What does it exactly mean for a subspace to be dense? My understanding of rationals being dense in real numbers:
I know when we say the rationals are dense in real is because between any two rationals we can find a irrational number. In other words we can approximate irrational numbers using rationals. I think a more precise definition would be is that any open ball around a irrational number will contain a rational number. 
If what I said is correct, I am trying to think about what it means for $C[a,b]$ (which are the continuous complex valued functions on [a.b]) to be dense subspace of $L^2[a,b]$. From what I said above, I want to say that all functions in $L^2[a,b]$ can be approximated by functions from $C[a,b]$. Is the intuition correct here, what would the precise definition in this case?
 A: Given a metric space $(X,\rho)$, we say that a subset $A$ of $X$ is dense in $X$ if, for each $\epsilon >0$ and $x\in X$ $$\tag 1 B(x,\epsilon)\cap A\neq \varnothing$$
This can be put more succinctly as ${\rm cl}\; A=X$. That is, the closure of $A$ is $X$. The assertion in $(1)$ is saying that $A$ is "everywhere": no matter what point we pick in $X$; and no matter how small a ball we choose, there will always be an element $a$ of $A$ in $B(x,\epsilon)$. And this means $\rho(x,a)<\epsilon$. So, the answer is "yes": we can approximate any $x\in X$ by any $a\in A$ within any prescribed degree of accuracy.
As an example, polynomials are dense in $C[a,b]$ with the $\sup$ metric. Given $f\in C[a,b]$, and $\epsilon >0$ we can find a polynomial $P$ such that $$\lVert f-P\rVert_\infty=\sup_{x\in [a,b]}|f(x)-P(x)|<\epsilon$$
ADD As Brian as commented, in the case of metric spaces we can translate the above to the following:

Let $(X,\rho)$ be a metric space, $A$ a subset of $X$. Then $A$ is dense in $X$ if and only if for each $x\in X$ there exists a sequence of points $\langle x_n\rangle$ in $A$ such that $x_n\to x$.

The proof is not complicated, so I invite you to give it. 
The above happens to be true in metric spaces, but is not true in general, that is, for any topological space $(X,\mathscr T)$.
A: In general topological spaces, a dense set is one whose intersection with any nonempty open set is nonempty.
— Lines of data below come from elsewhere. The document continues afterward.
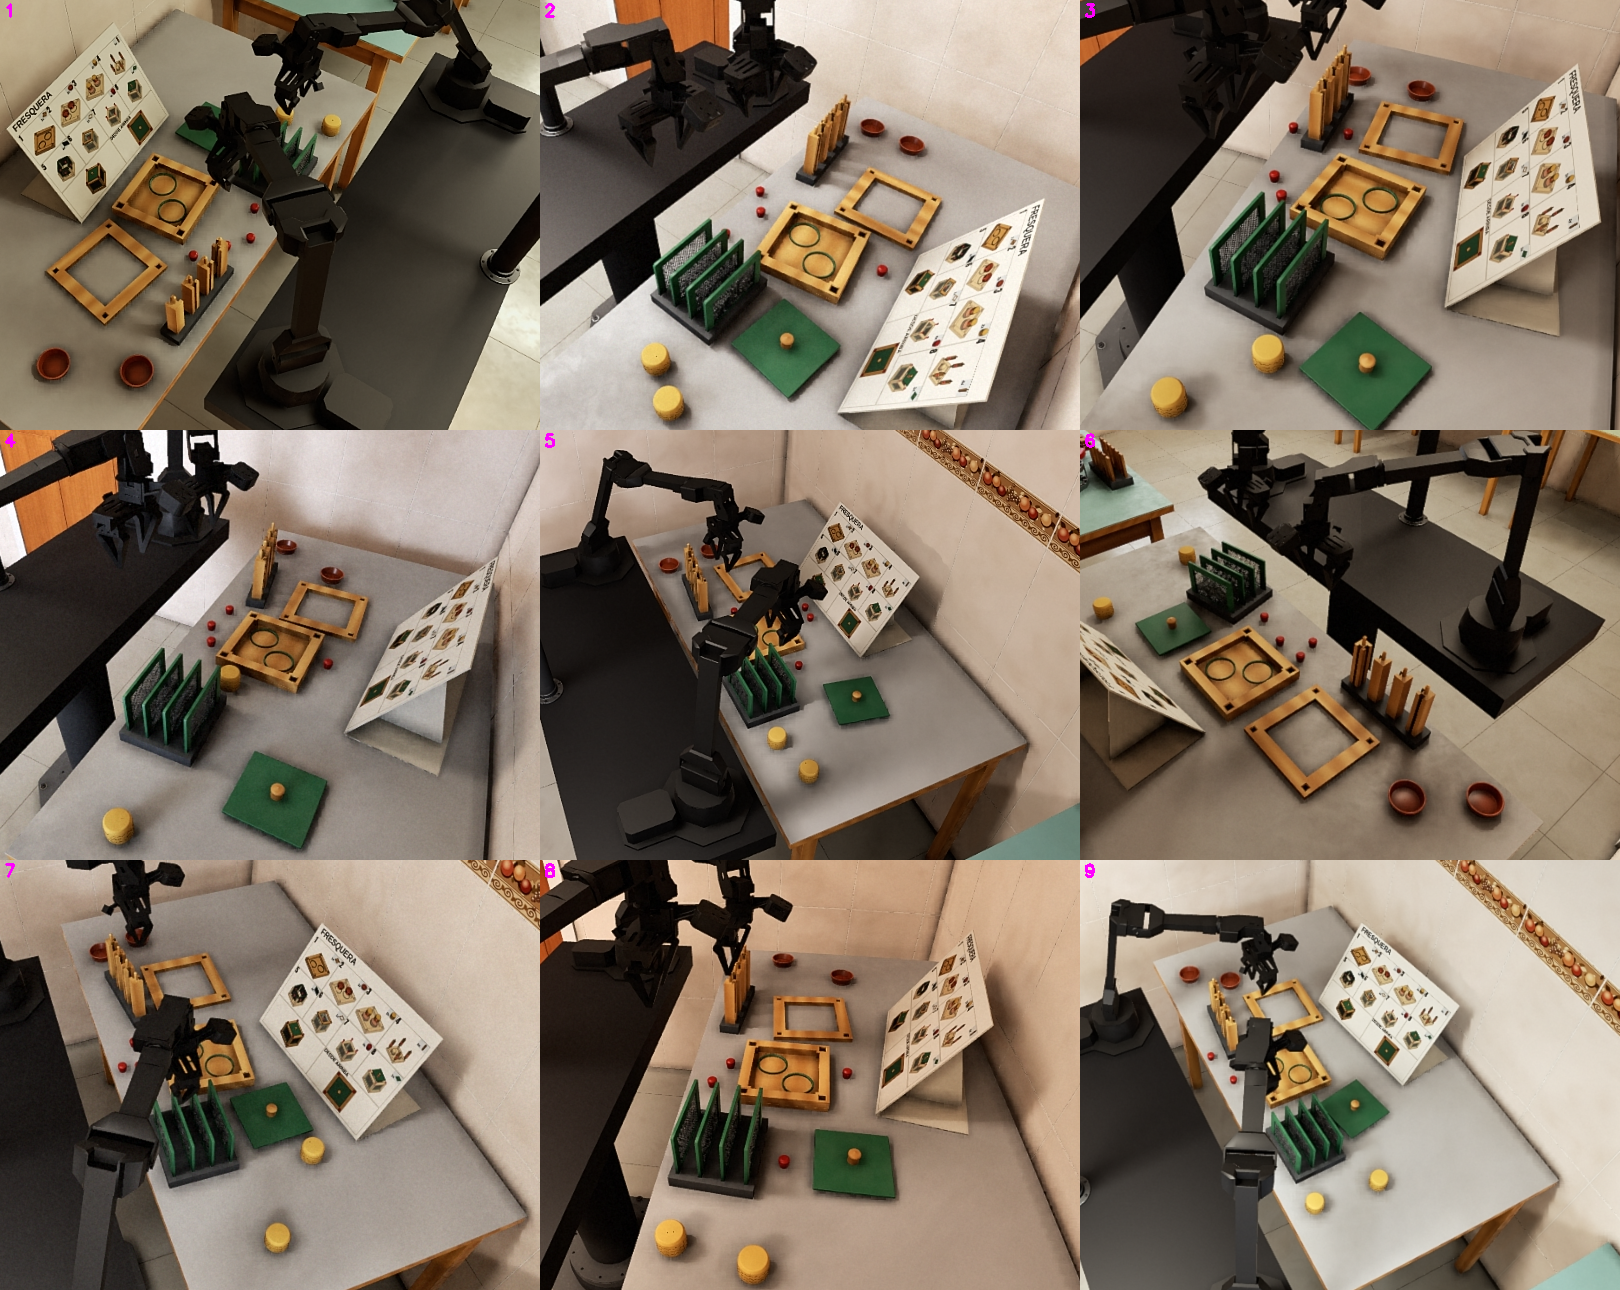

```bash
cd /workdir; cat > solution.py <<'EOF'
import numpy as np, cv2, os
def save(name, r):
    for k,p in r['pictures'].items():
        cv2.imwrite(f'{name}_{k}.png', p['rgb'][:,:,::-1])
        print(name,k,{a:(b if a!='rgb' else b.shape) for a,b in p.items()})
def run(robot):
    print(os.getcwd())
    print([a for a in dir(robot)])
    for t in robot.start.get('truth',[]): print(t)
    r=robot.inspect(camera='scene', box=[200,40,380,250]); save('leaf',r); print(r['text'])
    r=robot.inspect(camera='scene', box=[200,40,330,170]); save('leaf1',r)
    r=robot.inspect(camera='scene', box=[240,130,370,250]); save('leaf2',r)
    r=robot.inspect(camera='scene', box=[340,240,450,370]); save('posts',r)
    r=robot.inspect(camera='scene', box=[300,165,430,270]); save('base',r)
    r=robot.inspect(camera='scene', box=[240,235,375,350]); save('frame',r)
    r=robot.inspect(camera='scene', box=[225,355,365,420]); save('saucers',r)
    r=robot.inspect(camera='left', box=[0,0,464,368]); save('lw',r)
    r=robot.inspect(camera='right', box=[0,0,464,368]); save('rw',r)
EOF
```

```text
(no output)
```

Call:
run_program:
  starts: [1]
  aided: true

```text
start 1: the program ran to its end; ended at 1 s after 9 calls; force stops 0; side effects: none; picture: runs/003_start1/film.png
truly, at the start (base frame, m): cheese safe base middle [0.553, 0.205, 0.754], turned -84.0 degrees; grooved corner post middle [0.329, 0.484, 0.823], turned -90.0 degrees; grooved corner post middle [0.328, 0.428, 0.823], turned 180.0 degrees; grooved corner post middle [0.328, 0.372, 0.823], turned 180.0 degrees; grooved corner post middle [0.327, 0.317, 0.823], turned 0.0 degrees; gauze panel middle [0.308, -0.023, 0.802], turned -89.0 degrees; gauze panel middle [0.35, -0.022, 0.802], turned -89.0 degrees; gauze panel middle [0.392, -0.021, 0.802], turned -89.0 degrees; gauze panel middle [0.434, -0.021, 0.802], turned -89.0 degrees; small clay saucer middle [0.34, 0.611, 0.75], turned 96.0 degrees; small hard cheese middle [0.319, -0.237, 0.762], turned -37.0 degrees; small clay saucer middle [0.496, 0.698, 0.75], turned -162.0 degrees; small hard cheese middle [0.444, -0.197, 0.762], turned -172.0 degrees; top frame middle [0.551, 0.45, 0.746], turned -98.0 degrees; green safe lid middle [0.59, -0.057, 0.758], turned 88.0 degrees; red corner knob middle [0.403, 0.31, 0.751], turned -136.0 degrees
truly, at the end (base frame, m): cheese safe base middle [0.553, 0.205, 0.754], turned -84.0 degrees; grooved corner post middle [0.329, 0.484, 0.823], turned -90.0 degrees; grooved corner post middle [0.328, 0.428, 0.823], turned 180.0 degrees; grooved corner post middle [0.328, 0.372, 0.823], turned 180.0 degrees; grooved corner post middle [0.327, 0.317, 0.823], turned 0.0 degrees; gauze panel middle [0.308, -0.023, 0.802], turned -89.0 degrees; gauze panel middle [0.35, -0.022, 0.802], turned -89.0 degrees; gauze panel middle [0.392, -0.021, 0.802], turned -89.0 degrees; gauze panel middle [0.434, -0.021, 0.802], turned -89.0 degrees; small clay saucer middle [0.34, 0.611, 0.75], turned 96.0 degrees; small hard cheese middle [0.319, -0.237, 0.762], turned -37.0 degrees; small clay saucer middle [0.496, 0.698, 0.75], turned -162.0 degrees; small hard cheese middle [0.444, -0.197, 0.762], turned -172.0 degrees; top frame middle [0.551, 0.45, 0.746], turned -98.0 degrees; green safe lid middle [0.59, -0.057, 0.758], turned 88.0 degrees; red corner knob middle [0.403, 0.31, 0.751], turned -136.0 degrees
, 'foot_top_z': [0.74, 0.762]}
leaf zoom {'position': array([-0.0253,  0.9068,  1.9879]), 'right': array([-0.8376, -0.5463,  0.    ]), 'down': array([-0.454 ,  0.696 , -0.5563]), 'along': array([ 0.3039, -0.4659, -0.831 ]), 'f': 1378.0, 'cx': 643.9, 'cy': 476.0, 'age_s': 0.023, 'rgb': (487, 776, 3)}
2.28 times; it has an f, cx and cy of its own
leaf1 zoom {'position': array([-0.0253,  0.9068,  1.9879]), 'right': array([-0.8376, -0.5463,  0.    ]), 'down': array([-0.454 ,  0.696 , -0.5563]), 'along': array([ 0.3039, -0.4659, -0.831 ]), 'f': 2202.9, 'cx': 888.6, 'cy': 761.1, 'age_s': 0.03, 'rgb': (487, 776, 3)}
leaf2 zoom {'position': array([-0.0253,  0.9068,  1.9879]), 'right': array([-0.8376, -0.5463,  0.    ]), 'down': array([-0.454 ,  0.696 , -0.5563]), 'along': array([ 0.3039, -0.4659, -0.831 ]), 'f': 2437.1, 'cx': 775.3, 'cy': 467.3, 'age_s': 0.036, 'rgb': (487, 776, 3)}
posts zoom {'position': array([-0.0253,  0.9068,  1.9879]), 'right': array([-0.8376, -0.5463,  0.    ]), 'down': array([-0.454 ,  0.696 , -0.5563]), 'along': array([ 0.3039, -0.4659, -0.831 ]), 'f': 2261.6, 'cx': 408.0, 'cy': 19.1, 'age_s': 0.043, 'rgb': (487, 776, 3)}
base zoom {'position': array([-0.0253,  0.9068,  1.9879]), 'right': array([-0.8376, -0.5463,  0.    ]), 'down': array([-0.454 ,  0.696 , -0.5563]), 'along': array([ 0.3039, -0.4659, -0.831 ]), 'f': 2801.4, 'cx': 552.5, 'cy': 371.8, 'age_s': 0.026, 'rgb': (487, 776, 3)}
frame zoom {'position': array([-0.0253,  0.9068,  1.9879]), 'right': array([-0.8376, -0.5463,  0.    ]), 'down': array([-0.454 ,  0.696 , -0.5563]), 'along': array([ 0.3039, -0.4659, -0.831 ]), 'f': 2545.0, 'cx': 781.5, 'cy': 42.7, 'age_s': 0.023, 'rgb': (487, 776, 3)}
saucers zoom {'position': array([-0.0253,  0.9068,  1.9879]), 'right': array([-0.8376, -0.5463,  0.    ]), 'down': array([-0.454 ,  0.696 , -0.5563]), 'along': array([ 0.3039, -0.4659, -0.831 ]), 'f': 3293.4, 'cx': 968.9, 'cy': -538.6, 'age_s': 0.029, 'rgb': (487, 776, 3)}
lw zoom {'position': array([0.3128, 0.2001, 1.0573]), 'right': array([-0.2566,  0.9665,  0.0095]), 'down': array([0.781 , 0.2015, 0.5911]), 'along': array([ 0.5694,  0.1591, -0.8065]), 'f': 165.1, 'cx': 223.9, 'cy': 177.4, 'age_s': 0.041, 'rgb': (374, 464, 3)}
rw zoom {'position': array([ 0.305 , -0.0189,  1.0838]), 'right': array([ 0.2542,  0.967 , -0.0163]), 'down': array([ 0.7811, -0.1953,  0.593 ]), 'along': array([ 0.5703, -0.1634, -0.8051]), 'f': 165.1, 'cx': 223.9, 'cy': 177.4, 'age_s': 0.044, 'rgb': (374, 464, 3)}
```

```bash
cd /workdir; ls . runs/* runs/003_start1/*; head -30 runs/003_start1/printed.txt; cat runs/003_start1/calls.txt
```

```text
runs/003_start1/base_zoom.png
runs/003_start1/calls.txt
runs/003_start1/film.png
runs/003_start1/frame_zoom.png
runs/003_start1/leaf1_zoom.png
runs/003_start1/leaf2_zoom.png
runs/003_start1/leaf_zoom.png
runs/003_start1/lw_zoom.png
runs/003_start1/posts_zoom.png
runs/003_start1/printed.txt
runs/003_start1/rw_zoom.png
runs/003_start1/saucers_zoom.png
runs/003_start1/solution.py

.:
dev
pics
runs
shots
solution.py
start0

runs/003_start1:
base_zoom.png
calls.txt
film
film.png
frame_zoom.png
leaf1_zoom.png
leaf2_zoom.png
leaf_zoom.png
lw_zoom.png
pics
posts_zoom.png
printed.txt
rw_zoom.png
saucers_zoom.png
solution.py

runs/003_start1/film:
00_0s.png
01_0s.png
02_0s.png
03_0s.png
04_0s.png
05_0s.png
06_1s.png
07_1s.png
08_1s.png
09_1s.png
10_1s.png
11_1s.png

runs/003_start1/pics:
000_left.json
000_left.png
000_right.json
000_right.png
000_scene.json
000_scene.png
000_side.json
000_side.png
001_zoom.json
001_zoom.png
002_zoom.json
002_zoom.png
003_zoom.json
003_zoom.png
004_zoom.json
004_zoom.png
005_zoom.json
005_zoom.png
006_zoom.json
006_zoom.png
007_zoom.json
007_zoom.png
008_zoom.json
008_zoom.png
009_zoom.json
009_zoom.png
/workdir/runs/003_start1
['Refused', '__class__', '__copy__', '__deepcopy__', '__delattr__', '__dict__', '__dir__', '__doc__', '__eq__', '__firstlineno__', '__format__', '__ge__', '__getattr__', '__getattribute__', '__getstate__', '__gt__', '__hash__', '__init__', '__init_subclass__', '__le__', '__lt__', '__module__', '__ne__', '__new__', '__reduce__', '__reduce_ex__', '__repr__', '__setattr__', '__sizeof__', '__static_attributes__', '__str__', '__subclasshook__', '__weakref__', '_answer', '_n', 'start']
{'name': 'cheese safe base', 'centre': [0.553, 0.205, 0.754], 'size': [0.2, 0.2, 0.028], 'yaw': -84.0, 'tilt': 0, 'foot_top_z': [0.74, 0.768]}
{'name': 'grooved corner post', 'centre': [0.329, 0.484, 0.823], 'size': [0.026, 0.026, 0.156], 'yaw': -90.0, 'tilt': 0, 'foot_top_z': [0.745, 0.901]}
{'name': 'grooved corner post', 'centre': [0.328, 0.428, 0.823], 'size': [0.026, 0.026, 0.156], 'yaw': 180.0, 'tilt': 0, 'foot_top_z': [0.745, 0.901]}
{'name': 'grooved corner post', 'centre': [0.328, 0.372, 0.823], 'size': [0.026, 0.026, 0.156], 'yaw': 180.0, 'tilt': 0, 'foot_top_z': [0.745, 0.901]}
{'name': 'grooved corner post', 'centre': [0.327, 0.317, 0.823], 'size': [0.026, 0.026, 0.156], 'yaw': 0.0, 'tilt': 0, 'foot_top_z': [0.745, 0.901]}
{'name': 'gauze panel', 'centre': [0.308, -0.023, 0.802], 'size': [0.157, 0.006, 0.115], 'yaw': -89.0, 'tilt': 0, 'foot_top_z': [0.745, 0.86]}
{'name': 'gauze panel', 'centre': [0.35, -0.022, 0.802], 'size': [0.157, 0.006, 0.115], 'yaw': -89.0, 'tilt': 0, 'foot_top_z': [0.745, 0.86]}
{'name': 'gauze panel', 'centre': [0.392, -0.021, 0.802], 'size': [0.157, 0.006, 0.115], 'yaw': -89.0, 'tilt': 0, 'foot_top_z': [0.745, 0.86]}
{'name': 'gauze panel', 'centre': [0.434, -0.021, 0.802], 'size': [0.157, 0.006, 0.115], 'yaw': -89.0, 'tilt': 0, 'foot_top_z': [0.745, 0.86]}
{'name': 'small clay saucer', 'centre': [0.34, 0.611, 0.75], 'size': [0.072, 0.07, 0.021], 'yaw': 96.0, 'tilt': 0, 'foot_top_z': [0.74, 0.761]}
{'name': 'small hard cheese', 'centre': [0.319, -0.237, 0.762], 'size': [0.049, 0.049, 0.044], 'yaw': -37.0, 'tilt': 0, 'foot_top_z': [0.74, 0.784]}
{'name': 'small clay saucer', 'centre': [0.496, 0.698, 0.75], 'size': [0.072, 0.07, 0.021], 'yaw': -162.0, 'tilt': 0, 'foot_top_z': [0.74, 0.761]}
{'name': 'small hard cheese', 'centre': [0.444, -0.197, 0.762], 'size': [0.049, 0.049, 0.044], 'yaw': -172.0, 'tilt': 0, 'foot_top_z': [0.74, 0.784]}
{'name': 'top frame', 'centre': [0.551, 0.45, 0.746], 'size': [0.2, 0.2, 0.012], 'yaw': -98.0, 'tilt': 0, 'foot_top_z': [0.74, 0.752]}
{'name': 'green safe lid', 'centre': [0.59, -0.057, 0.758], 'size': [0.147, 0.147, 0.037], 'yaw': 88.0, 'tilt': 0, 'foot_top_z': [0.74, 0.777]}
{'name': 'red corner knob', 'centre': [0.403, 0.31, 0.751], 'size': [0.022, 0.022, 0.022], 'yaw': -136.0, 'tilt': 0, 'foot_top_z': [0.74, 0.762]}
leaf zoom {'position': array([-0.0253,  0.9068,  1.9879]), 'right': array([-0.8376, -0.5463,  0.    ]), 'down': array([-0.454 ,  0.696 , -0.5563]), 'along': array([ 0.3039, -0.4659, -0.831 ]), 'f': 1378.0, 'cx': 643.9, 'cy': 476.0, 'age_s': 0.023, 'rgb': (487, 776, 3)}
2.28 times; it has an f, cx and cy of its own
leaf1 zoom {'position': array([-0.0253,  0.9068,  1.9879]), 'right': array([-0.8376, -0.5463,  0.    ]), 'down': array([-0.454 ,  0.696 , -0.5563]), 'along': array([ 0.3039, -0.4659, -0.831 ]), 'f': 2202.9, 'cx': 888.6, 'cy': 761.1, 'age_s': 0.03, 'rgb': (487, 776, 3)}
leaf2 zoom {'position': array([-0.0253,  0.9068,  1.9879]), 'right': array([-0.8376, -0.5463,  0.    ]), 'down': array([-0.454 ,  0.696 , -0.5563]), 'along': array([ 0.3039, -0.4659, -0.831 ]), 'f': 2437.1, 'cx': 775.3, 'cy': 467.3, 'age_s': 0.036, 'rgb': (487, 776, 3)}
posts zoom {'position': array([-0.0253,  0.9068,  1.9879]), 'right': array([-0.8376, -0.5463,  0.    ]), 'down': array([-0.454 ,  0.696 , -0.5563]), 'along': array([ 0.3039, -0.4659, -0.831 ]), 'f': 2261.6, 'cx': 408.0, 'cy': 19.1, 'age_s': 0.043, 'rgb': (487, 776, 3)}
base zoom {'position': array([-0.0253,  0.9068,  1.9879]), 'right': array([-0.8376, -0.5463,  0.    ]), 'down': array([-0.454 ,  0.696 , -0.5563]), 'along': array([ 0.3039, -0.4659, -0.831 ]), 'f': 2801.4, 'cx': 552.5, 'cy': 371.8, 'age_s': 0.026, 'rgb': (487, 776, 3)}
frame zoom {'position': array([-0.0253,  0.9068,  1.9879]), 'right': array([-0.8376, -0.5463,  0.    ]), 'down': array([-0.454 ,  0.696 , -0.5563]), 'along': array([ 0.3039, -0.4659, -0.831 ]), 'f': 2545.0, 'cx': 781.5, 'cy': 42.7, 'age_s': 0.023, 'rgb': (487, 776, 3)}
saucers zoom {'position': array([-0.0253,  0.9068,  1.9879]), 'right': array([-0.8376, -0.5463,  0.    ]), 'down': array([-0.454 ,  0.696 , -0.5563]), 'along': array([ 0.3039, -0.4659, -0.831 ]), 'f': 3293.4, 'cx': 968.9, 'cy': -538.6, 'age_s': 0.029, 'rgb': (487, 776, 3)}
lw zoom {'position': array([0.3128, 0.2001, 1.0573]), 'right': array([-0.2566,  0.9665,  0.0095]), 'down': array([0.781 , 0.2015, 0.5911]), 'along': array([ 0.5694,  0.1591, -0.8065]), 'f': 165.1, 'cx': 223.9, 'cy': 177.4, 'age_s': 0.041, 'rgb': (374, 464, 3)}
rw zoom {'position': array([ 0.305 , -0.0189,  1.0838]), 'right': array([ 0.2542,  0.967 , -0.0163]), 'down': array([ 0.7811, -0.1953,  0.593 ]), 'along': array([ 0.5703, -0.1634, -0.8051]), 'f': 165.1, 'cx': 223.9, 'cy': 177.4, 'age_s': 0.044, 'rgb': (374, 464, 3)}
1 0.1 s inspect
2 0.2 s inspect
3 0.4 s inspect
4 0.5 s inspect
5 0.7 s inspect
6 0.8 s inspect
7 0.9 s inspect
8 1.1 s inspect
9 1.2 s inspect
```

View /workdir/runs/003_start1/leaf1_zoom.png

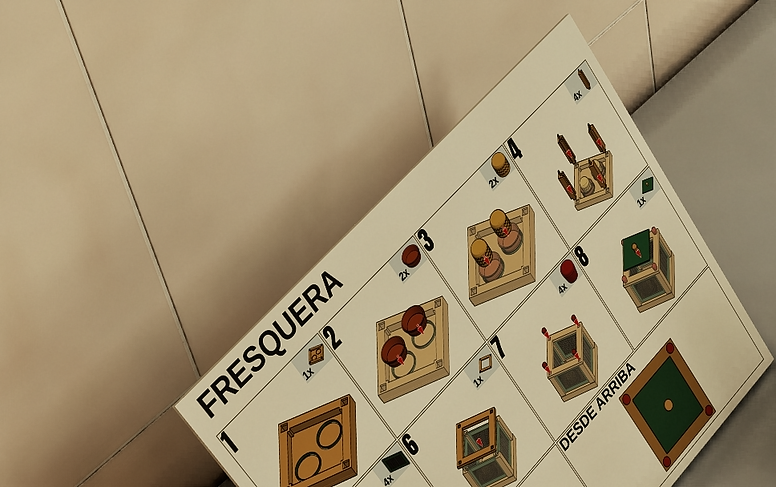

For metric spaces, since we have a topological base of open balls, this is equivalent to every point in space space being arbitrarily close, with regards to the metric, to point in the dense set.
Note that $L^2$ is a metric space, where $d(f,g) = ||f-g||_2$, with $||\cdot||_2$ being the $L^2$ norm.
A: Your generalization is (more or less) correct. In a metric space $M$, we say a subset $D\subseteq M$ is dense if for every open ball $B$, there is at least one member $d\in D$ that is also in $B$. In a topological space, we say a subset is dense if it meets every non-empty open neighborhood. 
Now, towards answering your question. We know that $L^2([a,b])$ is a metric space, with it's metric given by $d(f,g)=\int_a^b |f-g|^2\ dx$. So for the continuous functions to be dense, we need them to meet every open ball. More precisely the continuous functions are dense if, for a given $f$ and $\epsilon>0$, there exists a continuous function $g$ so that $\int_a^b |f-g|^2\ dx<\epsilon$. 
There are plenty of ways to show this, depending on where you are in your measure theory studies. If you've just begun, look at Littlewood's three principles (Luzin's theorem will help you here). For readers a bit more familiar with the theory, one may take an approximation to the identity $\phi_n$, and put $f_n=\phi_n*f$.  Then $f_n$ is continuous, being the convolution of two $L^1$ functions ($L^2$ functions are $L^1$ on finite measure sets by Cauchy-Schwarz) and $f_n$ converges in $L^2$ norm to $f$.